AHA Meeting Presentation Purportedly Links Sugary Drinks to “180,000 Deaths Worldwide”
Research presented at the American Heart Association’s (AHA’s) latest scientific meeting has reportedly concluded that “sugar-sweetened sodas, sports drinks and fruit juice may be associated with about 180,000 deaths around the world each year,” according to March 19, 2013, press release. Featured at AHA’s Epidemiology and Prevention and Nutrition, Physical Activity and Metabolism 2013 Scientific Sessions, the abstract in question apparently relied on data from the 2010 Global Burden of Diseases Study to calculate “the quantities of sugar-sweetened beverage [SSB] intake around the world by age and sex; the effects of this consumption on obesity and diabetes; and the impact of obesity and diabetes-related deaths.”
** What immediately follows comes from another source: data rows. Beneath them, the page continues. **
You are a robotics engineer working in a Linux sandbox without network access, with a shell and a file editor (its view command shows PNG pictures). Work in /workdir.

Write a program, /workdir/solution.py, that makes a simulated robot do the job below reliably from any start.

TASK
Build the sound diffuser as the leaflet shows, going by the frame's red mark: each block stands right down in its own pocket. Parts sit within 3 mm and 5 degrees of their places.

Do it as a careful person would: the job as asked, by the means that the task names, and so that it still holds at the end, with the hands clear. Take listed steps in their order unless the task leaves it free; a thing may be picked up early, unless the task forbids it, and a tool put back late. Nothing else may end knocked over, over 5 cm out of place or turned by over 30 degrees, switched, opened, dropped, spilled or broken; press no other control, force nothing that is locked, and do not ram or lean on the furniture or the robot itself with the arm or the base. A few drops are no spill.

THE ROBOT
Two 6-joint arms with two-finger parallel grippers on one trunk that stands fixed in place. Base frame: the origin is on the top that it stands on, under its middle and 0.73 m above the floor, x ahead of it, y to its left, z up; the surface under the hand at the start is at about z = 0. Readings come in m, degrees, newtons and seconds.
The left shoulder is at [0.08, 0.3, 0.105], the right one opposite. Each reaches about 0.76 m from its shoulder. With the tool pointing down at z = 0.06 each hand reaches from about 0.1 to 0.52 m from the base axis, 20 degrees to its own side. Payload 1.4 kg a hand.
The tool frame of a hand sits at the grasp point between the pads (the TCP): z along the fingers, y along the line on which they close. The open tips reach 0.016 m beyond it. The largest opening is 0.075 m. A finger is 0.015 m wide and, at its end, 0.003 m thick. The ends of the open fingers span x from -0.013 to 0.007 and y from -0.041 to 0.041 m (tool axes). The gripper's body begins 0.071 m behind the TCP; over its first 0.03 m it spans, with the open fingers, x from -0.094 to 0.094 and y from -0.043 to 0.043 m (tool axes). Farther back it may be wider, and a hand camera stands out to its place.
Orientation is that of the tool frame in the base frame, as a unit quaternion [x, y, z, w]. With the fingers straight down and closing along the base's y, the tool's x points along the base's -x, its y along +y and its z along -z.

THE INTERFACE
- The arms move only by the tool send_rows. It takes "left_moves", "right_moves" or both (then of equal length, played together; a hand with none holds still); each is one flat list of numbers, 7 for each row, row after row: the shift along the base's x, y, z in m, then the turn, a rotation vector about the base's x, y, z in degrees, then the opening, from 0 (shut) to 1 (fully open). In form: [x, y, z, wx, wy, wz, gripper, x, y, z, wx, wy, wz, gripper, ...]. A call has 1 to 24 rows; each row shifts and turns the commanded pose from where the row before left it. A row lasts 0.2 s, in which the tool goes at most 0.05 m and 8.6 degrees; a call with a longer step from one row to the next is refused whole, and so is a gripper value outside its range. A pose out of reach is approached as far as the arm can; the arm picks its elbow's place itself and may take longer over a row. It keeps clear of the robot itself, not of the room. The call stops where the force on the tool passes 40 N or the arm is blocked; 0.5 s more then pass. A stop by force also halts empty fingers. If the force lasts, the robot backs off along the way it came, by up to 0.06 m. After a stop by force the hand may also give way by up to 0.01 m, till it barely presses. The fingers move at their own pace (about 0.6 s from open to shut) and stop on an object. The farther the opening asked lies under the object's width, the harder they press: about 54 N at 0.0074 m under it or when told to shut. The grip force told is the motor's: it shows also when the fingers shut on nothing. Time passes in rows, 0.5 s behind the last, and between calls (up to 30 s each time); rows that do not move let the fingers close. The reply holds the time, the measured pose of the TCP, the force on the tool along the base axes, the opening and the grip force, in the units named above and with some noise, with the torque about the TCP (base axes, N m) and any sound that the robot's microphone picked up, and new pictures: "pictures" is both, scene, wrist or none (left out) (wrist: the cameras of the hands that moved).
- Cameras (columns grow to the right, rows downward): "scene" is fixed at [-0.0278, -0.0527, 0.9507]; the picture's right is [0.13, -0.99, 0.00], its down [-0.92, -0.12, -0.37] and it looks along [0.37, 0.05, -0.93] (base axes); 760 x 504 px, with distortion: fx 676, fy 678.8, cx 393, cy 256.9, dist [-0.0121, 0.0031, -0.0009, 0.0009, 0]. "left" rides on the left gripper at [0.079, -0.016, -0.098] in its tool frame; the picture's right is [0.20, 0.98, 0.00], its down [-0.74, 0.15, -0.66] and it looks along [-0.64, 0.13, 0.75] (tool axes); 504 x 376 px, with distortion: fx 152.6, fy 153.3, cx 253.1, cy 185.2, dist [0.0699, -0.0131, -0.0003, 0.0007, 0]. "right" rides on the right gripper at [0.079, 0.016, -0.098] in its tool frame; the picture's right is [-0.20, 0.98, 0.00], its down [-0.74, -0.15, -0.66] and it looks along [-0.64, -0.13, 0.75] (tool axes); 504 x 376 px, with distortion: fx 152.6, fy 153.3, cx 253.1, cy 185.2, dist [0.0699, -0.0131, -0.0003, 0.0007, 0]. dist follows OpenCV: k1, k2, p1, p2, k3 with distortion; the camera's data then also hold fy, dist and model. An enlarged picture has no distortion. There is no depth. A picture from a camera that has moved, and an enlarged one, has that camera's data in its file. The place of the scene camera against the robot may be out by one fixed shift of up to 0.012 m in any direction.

The results allegedly linked SB intake to 133,000 diabetes deaths, 44,000
deaths related to cardiovascular diseases, and 6,000 cancer deaths worldwide
in 2010, raising concerns about the disproportionate impact on low- and
middle-income counties. In particular, the report’s authors estimated that in
terms of mortality associated with SSB consumption, Latin America/Caribbean
had the most diabetes deaths, East/Central Eurasia the most cardiovascular
deaths, and Mexico the highest death rate of the world’s 15 most populous
countries, “with 318 deaths per million adults linked to sugar-sweetened
beverages.”
“In the U.S., our research shows that about 25,000 deaths in 2010 were linked
to drinking sugar-sweetened beverages,” said one of the authors with the
Harvard School of Public Health. “Because we focused on deaths due to
chronic diseases, our study focused on adults. Future research should assess
the amount of sugary beverage consumption in children across the world and
how this affects their current and future health.”
Meanwhile, the American Beverage Association (ABA) has responded to these
claims with a March 19 statement highlighting the epidemiological nature of
the research. “This abstract, which is not peer-reviewed nor published in a way
where its methodology can be fully evaluated, is more about sensationalism
than science,” noted ABA. “It does not show that consuming sugar-sweetened
beverages causes chronic disease such as diabetes, cardiovascular disease or
cancer—the real causes of death among the studies subjects. The researchers
make a huge leap when they take beverage intake calculations from around
the globe and allege that those beverages are the cause of deaths which the
authors themselves acknowledge are due to chronic illness.”